Colours: ein Jahr „Queere“ Wohngruppe
Am 04.05.2023 wurde die zweite queere Wohngruppe der evangelischen Jugendhilfe Godesheim in Bonn Bad Godesberg eröffnet. „Colours“ liegt in einer eher ruhigen Wohngegend, trotzdem aber zentral in der Nähe der Godesberger Innenstadt. Die Gruppe bietet Platz für sieben Jugendliche, die sich LGBTQIA+ zugehörig fühlen, also queer, trans oder auf der Suche nach ihrer sexuellen/geschlechtlichen Identität sind und dabei Unterstützungsbedarf haben.

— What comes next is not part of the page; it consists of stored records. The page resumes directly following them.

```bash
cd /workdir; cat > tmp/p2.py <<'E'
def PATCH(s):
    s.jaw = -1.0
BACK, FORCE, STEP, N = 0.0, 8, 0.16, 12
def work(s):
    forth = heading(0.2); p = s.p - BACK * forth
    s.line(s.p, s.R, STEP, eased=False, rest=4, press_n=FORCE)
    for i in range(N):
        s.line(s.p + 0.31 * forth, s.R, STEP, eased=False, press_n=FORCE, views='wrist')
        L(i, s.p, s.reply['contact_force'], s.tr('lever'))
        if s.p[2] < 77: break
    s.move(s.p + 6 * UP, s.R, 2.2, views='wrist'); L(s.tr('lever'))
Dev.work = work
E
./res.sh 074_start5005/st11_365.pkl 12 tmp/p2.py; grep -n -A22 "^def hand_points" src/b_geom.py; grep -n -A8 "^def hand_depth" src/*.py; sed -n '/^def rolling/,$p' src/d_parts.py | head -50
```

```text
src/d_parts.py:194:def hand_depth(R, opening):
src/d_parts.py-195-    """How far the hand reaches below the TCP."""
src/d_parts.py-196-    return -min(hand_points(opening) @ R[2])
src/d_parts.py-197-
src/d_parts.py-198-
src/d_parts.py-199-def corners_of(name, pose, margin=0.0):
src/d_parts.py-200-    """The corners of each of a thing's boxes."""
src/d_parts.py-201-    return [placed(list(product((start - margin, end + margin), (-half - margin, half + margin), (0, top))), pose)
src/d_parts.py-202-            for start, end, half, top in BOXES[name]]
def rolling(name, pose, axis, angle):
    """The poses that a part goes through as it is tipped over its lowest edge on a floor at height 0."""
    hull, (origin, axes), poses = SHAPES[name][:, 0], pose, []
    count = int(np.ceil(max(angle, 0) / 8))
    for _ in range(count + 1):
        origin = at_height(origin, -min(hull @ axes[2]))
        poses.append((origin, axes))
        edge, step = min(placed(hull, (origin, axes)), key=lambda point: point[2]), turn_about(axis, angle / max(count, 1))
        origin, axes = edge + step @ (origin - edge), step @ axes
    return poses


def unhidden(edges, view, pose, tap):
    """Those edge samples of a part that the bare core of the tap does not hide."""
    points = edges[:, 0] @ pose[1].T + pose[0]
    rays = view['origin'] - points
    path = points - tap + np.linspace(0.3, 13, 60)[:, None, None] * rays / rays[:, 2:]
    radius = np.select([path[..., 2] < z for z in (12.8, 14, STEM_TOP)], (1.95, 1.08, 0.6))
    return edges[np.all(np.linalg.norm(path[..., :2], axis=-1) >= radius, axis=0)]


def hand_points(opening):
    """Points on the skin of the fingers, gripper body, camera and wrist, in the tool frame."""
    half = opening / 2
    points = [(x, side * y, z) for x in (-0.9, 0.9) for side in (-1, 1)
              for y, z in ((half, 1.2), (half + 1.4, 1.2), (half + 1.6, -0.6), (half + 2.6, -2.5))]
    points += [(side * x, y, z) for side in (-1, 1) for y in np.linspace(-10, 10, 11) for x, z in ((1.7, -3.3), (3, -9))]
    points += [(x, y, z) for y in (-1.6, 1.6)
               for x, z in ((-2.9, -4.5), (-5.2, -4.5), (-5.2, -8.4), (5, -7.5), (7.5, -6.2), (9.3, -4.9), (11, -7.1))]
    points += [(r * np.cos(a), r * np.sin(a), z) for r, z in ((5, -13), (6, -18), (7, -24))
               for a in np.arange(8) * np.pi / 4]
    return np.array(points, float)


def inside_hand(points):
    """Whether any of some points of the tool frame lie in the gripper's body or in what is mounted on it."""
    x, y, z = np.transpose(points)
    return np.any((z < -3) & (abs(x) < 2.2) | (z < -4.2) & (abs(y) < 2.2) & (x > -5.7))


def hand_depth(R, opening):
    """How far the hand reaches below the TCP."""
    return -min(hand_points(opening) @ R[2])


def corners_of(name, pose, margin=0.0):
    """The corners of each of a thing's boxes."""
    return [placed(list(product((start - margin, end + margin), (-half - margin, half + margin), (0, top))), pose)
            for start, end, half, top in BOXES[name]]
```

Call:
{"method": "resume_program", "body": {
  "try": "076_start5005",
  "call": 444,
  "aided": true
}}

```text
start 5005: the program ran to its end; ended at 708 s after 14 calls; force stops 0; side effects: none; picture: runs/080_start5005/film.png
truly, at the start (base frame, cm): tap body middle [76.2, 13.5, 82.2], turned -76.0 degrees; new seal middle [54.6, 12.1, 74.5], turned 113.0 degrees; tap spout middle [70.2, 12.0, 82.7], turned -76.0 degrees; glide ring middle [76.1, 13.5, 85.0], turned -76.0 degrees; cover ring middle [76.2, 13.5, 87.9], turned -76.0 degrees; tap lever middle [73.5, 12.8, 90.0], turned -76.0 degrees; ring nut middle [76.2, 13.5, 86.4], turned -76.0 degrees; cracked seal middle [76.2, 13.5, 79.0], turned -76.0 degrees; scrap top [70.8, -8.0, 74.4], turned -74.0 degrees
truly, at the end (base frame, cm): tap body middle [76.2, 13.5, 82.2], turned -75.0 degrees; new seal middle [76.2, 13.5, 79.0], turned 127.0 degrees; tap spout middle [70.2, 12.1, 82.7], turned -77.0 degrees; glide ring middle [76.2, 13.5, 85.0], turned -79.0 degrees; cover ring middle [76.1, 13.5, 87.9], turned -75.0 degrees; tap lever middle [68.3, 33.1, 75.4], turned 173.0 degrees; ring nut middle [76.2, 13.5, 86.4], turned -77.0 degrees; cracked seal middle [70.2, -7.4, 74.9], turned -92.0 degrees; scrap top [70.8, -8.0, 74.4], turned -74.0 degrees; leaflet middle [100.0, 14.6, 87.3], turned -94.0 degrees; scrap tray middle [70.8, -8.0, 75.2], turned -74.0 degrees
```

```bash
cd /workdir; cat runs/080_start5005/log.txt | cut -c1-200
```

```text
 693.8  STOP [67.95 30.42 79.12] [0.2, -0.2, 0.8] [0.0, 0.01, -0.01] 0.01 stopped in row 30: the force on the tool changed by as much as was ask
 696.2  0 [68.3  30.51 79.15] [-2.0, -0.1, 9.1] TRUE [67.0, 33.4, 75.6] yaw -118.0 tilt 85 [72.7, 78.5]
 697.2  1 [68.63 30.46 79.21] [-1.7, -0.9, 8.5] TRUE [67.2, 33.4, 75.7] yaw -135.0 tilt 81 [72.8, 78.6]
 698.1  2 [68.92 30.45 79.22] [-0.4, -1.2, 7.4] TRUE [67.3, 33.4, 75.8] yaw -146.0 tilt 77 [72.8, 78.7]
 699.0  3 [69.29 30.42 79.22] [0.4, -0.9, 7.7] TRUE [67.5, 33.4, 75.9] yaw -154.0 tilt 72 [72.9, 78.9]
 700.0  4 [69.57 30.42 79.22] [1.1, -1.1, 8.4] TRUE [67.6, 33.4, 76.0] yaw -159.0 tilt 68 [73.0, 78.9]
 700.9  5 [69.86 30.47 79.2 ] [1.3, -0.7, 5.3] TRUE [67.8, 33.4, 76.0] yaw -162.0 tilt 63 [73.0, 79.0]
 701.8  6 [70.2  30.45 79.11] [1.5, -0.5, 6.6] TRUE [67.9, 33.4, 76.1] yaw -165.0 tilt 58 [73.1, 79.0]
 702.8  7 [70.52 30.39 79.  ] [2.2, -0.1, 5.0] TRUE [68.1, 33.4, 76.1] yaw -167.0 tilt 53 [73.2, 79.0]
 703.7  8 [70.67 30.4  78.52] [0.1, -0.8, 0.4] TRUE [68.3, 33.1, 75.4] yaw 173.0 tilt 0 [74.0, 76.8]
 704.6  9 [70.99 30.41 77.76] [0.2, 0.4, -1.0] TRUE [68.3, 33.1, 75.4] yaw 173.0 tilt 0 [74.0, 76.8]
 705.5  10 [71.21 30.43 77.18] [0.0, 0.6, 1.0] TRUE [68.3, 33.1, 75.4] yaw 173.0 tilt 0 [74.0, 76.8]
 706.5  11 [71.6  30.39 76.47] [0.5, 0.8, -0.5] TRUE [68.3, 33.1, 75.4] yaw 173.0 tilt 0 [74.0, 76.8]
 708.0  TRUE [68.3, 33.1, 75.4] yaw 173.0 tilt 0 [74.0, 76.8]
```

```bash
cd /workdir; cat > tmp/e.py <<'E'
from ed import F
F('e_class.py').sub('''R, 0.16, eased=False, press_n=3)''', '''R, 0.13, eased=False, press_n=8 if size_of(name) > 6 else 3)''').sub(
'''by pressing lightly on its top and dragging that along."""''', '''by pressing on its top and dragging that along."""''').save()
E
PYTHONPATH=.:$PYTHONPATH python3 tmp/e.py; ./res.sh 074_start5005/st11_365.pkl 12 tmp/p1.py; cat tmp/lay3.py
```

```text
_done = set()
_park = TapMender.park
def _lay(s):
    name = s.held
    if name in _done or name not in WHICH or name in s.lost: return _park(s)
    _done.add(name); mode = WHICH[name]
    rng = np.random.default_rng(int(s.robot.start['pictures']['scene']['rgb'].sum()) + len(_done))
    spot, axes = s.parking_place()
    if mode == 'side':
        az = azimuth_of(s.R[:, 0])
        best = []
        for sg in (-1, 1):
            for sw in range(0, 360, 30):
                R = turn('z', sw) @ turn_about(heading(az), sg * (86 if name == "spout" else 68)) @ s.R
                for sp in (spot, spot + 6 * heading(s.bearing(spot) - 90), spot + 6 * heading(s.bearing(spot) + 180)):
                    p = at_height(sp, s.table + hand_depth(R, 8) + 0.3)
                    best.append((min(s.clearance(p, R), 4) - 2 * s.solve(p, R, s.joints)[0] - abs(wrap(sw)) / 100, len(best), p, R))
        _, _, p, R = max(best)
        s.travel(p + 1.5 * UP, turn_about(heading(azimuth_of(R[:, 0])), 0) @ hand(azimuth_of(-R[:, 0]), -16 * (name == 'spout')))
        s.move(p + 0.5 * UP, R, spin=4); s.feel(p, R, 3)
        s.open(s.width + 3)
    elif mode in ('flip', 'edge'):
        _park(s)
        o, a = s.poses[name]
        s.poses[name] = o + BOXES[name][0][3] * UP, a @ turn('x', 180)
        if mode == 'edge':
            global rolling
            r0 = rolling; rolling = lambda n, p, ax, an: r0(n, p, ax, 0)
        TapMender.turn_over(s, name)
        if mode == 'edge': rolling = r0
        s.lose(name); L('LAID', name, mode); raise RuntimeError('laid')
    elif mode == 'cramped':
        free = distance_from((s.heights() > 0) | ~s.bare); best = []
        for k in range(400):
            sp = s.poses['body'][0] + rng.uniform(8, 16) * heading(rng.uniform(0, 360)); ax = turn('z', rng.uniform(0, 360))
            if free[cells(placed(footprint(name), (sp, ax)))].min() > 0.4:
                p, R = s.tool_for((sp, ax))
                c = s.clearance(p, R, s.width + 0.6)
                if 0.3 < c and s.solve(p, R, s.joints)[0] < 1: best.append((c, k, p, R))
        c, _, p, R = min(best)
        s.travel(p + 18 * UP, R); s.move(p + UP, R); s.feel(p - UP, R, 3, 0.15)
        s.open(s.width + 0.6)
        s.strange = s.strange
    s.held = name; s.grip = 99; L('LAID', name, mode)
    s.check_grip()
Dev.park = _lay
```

In der ersten Zeit (und auch heute noch) gab und gibt es oft die Frage, ob es denn eine spezielle Gruppe für queere Jugendliche braucht und ob die Implementierung einer speziellen queeren Wohngruppe nicht eher ausschließt, die Jugendlichen darin zu unterstützen, sich selbstständig in der Welt bewegen zu können. Auch ist es ein Missverständnis, dass die Jugendlichen bei uns leben, weil sie queer sind. Beide Punkte können wir auch nach einem Jahr klar beantworten. Nein! Bei uns leben Jugendliche, die auf Grund ihres bisherigen Lebenswegs und ihrer gemachten Erfahrungen Intensivbedarf aufweisen, oft sind sie psychisch sehr instabil. Dass sie queer sind, erschwert ihnen den Alltag noch zusätzlich, da sie häufig Diskriminierung, Homophobie und Gewalt ausgesetzt waren oder auch heute noch sind. Die Gruppe bietet ihnen deshalb in diesen Fällen einen „Safe Space“, so dass sie im geschützten Rahmen ihre Identität entdecken und festigen können und lernen, sich in der Welt zu behaupten und ihren Weg zu gehen.
Das Spannende an unserer Gruppe ist die permanente Auseinandersetzung damit, wie es gelingen kann, das Intensivsetting mit (queer)sensibler Arbeit zu verbinden. Es geht darum, klare und verlässliche Strukturen zu bieten, gleichzeitig aber auch die Bedürfnisse jeder einzelnen Person zu sehen und ernst zu nehmen. Wir versuchen die Jugendlichen in ihrer Partizipation zu stärken und ihnen gleichzeitig aufzuzeigen, dass es Situationen im Leben gibt, wo man sich an Regeln halten muss. Es gibt einige Dinge, wie man eine Wohngruppe mit einfachen Mitteln (queer)sensibel gestalten kann. Wir haben eine „Pronomentafel“ im Flur hängen, an die unsere Jugendlichen Magnete mit ihren jeweiligen Pronomen befestigen und jederzeit ändern können, so dass sie für alle transparent und sichtbar sind. Die Bäder sind nicht nach Geschlechtern, sondern nach Etagen sortiert. In allen Bädern sind sämtliche Hygieneartikel für alle frei zugänglich. In der Küche hängt eine Liste mit „Trigger-Themen“. Diese sogenannten „Trigger-Themen“ werden bei Essenssituationen auf gar keinen Fall und in Gemeinschaftsräumen nur nach Absprache mit allen Anwesenden angesprochen und können bei Bedarf jederzeit ausgesetzt werden.
Wir begleiten die Jugendlichen in allen Lebensbereichen, in denen sie Unterstützung benötigen. Das können Termine sein, die auf Grund von „Misgendern“ oder dem Nennen des „Deadnames“ (der frühere Name) für die Jugendlichen sehr belastend sein können. Wir unterstützten bei Gesprächen beispielsweise mit Schulen oder Praktikumsstellen bei Diskriminierung und Mobbing. Wir begleiten und helfen aber auch bei positiv belegten Themen, wie beispielsweise einer beginnenden Transition, die von den Jugendlichen viel abfordert. Zu unseren Aufgaben gehören auch das Stärken von Selbstbewusstsein und die Durchführung sexualpädagogischer Gespräche. Natürlich bleiben Krisen, die unterschiedlich ausagiert werden, trotzdem nicht aus. In diesem Fall stehen sowohl die Begleitung der Krise selbst als auch die Begleitung der anderen Jugendlichen im Haus (spätestens, wenn die Krise sich beruhigt hat) gleichermaßen im Fokus.
Im Jugendlichen-Team wurden die Jugendlichen gefragt, wie sie „Colours“ beschreiben würden. Ihre Antwort: „Queer, verrückt, neurodivergent, zuhause“.